Members of the RCMP pay into a pension plan, and get a pension when they retire. Their pension gets bigger the longer they work and the more money they earn. Full-time members could “buy back” pension credit if they were suspended from duty or took unpaid leave. This would make their pension bigger. But if they job-shared, they weren’t allowed to buy back any pension credit.
Job-sharers said the situation was unfair. An expert said the RCMP could change the pension plan to let the job-sharers buy back pension credit. An RCMP committee agreed that job-sharers should be allowed to buy it back. The RCMP still didn’t let them.
Ms. Fraser, Ms. Fox, and Ms. Pilgrim said they should be allowed to buy back the pension credit. They said the pension plan treated job-sharers (who were mostly women with children) worse than other members. They said this breached section 15(1) the Canadian Charter of Rights and Freedoms, part of Canada’s Constitution. Section 15(1) says the law should treat everyone equally, without discrimination on certain characteristics.
The judge who heard the Charter application said there was no breach of section 15(1). She said if they were disadvantaged, it wasn’t because they were women or the fact that they had kids. It was because of their own choices. The Court of Appeal agreed.
The majority of judges at the Supreme Court disagreed with the lower courts. They said the pension plan discriminated against the job-sharers because they were women.
The Charter protects certain groups that share specific characteristics (for example, their race or religion). The law isn’t allowed to discriminate against people based on these “protected” characteristics. To decide if equality rights have been breached under section 15(1), courts first look at whether a protected group is singled out by the law somehow. Laws that seem neutral may still discriminate against members of protected groups by affecting them differently. Members of the group don’t have to show that the protected characteristic somehow caused the group to be more affected.
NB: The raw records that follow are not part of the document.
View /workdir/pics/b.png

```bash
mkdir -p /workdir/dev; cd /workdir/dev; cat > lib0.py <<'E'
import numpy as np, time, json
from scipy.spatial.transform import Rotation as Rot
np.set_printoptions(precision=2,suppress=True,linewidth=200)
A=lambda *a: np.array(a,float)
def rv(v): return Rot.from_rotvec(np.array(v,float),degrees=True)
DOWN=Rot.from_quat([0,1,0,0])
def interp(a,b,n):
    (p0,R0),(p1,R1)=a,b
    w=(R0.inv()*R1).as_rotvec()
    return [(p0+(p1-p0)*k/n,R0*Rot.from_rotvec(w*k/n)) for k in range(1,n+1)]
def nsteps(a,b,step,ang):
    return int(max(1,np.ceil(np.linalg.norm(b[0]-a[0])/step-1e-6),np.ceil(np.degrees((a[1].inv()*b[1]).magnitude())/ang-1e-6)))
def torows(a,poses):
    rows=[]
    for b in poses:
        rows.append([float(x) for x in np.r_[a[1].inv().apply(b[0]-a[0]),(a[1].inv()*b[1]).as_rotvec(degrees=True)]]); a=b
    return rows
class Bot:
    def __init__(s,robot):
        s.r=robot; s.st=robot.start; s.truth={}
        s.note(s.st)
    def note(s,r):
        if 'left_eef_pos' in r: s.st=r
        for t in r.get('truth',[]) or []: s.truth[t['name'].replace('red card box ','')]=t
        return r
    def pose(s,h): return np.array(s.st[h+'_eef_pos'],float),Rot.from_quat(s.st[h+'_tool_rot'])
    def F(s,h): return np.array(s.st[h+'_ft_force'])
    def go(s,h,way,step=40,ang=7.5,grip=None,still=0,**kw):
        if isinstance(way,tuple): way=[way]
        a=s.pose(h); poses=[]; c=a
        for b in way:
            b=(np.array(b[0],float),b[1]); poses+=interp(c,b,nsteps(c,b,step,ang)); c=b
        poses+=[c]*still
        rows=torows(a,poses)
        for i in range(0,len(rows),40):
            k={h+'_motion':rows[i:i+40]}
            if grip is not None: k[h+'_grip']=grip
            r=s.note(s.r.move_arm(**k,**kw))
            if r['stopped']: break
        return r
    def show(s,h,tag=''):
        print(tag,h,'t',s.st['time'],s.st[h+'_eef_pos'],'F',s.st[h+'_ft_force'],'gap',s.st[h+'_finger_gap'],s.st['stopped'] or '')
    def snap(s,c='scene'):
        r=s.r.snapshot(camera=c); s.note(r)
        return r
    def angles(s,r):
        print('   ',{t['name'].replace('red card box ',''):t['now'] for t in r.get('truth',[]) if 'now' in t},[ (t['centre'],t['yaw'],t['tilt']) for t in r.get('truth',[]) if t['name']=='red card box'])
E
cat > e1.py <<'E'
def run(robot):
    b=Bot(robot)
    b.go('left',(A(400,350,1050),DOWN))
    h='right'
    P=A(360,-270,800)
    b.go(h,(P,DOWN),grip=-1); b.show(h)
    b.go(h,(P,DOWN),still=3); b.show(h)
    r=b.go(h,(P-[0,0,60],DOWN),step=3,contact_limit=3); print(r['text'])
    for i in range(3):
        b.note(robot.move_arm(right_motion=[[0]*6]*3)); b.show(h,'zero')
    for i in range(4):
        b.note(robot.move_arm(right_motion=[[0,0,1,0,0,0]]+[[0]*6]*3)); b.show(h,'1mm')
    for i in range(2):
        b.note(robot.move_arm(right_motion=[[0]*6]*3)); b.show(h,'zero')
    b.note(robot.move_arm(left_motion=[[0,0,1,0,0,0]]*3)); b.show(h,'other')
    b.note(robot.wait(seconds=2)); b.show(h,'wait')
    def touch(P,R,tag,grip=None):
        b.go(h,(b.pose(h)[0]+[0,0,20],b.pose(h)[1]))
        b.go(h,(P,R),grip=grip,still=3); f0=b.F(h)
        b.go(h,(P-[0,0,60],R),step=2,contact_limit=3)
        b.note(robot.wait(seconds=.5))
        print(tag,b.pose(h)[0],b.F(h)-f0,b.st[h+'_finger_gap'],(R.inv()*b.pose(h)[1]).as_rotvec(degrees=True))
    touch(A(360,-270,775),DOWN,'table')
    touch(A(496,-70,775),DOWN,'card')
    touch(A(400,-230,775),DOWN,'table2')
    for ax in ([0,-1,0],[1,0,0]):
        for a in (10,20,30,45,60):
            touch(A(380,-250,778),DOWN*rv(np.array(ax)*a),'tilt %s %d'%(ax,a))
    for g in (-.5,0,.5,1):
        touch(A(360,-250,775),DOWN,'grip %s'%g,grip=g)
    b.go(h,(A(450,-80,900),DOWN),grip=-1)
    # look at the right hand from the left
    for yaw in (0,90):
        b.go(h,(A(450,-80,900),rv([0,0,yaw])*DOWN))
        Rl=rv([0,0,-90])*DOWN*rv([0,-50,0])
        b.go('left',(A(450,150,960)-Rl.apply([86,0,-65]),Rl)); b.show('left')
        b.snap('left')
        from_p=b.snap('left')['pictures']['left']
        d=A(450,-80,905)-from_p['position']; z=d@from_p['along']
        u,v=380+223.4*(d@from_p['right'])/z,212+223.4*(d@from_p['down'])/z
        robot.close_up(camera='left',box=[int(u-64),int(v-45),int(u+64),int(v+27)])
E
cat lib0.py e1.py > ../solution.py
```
It also doesn’t matter if all members of the group are affected in the same way. Next, courts look at whether the law maintains any kind of disadvantage to the group, or makes it worse. The majority noted that many attitudes and policies had disadvantaged women in the past. While many things have changed, rules like those in the pension plan can build on those past harms.
In this case, the majority said the pension plan breached the job-sharers’ right to equality. This was because it disadvantaged women more than men. It didn’t matter that the plan didn’t set out to hurt women in particular. What mattered was its effect. The job-sharers were mostly women who were job-sharing because they needed to care for their children. This maintained the disadvantage caused by the long-standing expectation that women should be responsible for childcare. The pension plan didn’t allow them to buy back credit like other people could. The women were in this situation because they had to job-share to take care of their kids. The majority said the job-sharers should be able to buy back all their pension credit.
The Court previously looked at ways women were disadvantaged at work in Centrale des syndicats du Québec v. Quebec (Attorney General) and Quebec (Attorney General) v. Alliance du personnel professionnel et technique de la santé et des services sociaux.
Cases in Brief are prepared by communications staff of the Supreme Court of Canada to help the public better understand Court decisions. They do not form part of the Court’s reasons for judgment and are not for use in legal proceedings.